Recent work has demonstrated that semantics specified by pretraining data
influence how representations of different concepts are organized in a large
language model (LLM). However, given the open-ended nature of LLMs, e.g., their
ability to in-context learn, we can ask whether models alter these pretraining
semantics to adopt alternative, context-specified ones. Specifically, if we
provide in-context exemplars wherein a concept plays a different role than what
the pretraining data suggests, do models reorganize their representations in
accordance with these novel semantics? To answer this question, we take
inspiration from the theory of conceptual role semantics and define a toy
"graph tracing" task wherein the nodes of the graph are referenced via concepts
seen during training (e.g., apple, bird, etc.) and the connectivity of the
graph is defined via some predefined structure (e.g., a square grid). Given
exemplars that indicate traces of random walks on the graph, we analyze
intermediate representations of the model and find that as the amount of
context is scaled, there is a sudden re-organization from pretrained semantic
representations to in-context representations aligned with the graph structure.

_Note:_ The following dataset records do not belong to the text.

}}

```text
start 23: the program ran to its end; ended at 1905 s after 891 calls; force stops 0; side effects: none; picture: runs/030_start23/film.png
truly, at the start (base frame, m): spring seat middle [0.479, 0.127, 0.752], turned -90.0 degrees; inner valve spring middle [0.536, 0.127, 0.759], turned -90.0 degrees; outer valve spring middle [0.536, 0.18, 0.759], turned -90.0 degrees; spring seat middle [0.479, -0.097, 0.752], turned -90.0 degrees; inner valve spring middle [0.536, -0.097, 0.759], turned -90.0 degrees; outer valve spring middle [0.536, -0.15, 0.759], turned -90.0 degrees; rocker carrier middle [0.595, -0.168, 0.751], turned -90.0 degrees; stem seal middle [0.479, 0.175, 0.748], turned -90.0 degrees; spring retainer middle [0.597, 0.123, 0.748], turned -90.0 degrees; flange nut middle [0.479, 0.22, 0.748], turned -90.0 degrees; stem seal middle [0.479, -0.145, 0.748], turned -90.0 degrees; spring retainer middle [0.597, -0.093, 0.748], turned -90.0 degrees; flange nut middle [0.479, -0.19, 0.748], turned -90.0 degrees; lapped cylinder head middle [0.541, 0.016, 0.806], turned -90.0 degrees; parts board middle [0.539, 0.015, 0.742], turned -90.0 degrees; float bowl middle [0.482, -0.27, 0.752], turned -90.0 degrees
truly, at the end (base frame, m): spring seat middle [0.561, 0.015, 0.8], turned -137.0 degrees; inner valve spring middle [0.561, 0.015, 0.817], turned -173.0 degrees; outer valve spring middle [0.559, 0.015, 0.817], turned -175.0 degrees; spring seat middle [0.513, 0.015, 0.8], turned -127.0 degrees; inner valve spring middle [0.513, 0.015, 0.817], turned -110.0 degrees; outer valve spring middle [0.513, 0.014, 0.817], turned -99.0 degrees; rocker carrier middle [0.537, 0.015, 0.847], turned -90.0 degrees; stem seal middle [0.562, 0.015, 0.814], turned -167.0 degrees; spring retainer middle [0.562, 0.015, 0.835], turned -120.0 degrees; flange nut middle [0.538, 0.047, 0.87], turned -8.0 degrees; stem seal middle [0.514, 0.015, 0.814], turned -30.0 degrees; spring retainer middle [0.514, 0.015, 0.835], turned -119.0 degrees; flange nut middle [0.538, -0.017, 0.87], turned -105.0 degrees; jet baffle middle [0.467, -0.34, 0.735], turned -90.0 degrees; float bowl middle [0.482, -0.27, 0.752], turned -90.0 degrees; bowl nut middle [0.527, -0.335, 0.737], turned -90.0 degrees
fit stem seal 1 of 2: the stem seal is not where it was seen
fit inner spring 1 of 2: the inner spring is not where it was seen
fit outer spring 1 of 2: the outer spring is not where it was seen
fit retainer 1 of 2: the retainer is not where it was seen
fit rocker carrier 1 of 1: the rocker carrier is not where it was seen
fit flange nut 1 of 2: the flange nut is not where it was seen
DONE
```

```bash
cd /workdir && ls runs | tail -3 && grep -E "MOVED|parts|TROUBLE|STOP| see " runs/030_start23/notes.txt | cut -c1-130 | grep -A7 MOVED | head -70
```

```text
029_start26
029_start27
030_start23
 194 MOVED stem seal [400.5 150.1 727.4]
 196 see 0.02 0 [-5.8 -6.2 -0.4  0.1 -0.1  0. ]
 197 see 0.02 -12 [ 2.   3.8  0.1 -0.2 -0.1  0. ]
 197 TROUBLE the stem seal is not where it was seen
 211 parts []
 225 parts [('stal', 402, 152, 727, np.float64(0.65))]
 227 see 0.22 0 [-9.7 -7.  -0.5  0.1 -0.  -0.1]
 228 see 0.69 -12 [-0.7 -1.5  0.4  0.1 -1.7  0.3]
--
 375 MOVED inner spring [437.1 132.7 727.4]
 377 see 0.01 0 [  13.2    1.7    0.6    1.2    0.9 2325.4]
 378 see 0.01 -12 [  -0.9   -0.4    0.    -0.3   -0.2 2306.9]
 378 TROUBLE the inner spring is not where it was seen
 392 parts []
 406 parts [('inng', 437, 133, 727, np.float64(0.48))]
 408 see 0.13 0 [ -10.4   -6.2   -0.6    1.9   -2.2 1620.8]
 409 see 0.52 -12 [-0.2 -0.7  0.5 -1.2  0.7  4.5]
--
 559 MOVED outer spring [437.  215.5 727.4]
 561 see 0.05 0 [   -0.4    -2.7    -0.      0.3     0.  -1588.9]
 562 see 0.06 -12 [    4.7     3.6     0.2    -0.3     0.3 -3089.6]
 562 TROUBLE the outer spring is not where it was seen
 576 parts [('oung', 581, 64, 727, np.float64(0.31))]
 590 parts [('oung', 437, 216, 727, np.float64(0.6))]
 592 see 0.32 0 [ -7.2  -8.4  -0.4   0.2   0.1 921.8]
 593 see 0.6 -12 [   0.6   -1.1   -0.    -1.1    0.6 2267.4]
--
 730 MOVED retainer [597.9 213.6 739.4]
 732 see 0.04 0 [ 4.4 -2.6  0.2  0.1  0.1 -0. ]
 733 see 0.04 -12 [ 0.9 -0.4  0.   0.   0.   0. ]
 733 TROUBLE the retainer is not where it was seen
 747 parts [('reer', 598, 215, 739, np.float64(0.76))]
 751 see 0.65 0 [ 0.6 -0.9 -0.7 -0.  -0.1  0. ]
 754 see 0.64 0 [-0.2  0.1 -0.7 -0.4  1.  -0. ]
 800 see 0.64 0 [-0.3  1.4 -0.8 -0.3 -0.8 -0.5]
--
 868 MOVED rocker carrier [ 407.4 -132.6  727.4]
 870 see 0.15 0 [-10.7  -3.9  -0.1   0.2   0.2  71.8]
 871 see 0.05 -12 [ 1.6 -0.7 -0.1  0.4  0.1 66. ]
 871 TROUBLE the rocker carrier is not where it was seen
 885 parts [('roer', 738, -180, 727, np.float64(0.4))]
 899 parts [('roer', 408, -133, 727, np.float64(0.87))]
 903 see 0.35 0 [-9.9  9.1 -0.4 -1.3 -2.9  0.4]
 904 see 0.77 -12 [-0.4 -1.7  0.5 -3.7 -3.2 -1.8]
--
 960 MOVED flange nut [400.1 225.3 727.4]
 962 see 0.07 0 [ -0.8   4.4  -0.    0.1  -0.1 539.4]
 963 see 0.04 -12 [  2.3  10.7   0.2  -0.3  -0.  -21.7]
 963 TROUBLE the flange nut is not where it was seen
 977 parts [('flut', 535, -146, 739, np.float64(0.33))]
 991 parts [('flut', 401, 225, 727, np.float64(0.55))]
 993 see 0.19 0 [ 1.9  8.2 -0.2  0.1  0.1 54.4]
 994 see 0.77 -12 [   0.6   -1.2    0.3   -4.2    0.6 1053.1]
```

Further, we find that when reference concepts have correlations in their
semantics (e.g., Monday, Tuesday, etc.), the context-specified graph structure
is still present in the representations, but is unable to dominate the
pretrained structure. To explain these results, we analogize our task to energy
minimization for a predefined graph topology, providing evidence towards an
implicit optimization process to infer context-specified semantics. Overall,
our findings indicate scaling context-size can flexibly re-organize model
representations, possibly unlocking novel capabilities.